This is baffling. I suspect that the movie would not have done so well, if in English or set in the USA. Hollywood would not make a movie like this.
If you have not seen it, the main point is that rich people are much too nice to poor people. A rich family is consistently nice to some poor grifters who turn out to have no redeeming values. The rich should have never trusted the poor for anything.
This movie was so widely praised that I believe that everyone liked its elitist message. Do not trust poor people. Keep them away from your family, unless they are carefully controlled and supervised. They are poor because they lack the good character of respectable people, and even if you give them an honest break, they are still disgusting criminals.
If someone smells bad, then trust your instincts and assume that he is a disgusting person. Do thorough background checks. Do frequent checks to make sure that some low-life is not taking advantage of you.
Many critics praised the movie's unflinching honesty. By this I assume they mean that honest decent people achieve the good life by being good citizens, while poor people are like vermin to be avoided.
If you watch the movie, just pretend the Parks are Whites, while the Kims are Blacks.

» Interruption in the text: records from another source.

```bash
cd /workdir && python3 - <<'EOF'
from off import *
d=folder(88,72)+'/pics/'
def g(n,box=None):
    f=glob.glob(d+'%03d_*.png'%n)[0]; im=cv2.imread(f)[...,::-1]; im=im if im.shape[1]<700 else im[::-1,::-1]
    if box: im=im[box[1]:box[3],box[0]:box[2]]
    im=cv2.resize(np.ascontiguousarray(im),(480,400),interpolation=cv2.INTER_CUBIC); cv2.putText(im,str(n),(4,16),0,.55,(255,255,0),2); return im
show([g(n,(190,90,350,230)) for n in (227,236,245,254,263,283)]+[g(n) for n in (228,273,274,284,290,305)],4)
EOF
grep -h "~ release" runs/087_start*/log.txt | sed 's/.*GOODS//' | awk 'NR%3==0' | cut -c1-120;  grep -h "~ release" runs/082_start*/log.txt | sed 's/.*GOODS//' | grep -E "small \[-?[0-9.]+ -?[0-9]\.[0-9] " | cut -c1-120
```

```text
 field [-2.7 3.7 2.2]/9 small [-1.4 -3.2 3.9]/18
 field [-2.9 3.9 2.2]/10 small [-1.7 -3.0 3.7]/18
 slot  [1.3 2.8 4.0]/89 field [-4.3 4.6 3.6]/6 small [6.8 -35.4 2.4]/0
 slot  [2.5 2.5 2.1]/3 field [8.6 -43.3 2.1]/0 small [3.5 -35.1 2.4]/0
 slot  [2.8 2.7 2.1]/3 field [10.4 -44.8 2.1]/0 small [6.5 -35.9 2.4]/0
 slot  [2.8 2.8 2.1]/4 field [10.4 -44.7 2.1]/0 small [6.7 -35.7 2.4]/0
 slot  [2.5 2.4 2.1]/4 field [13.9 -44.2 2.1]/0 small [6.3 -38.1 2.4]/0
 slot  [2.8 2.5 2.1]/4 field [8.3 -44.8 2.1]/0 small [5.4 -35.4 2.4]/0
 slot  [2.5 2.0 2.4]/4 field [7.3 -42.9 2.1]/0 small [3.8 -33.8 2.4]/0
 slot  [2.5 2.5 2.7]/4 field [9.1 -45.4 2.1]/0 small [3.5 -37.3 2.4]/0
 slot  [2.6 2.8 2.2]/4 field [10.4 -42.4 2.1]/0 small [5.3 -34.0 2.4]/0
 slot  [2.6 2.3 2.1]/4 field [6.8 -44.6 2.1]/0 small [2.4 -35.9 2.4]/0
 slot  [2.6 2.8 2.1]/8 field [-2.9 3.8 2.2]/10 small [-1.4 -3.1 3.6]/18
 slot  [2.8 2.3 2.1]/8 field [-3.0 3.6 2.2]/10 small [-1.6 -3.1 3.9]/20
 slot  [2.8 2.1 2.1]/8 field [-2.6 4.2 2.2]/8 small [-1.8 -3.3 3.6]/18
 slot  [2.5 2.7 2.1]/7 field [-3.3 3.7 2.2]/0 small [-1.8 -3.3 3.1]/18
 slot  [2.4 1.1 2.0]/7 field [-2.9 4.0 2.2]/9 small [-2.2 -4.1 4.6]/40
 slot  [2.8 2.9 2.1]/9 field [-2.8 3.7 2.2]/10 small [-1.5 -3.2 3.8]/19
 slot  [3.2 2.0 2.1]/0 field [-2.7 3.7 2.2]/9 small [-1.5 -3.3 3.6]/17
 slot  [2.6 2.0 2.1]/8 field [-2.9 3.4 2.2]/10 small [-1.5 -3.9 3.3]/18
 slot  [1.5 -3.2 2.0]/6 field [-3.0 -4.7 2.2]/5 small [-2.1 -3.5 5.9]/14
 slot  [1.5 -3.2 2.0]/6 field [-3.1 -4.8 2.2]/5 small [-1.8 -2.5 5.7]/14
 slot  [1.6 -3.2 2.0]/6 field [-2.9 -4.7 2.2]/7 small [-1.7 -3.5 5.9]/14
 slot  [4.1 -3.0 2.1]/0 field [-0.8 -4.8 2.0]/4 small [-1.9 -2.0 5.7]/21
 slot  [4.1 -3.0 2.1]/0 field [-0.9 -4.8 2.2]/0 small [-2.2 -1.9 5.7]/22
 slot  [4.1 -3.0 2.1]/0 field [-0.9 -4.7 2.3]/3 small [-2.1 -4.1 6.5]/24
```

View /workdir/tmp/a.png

I asked an AI LLM, and it said that the movie maker intended a more nuanced interpretation, and that it's an indictment of a world where honest paths lead nowhere for many. But that is not the movie at all. The Kims do get honest jobs and kindness, and they turn into evil monsters anyway. There is no ambiguity. The Parks are nice people throughout the movie, and the Kims are very bad.
Reviews by left-wing critics usually have some commentary about rich people have better lives than poor people, sometimes citing data that is not in the movies. They see what they want to see. Yes of course rich people have more than poor people, by definition. But the movie itself does not speak out against this at all. If anything, the movies suggests that poor people should be more limited in their opportunities, so that they do not ruin the lives of nice people.
I conclude that this movie is being praised for its unflinching honesty, but no one wants to say what it is honest about. Because admitting it is elitist.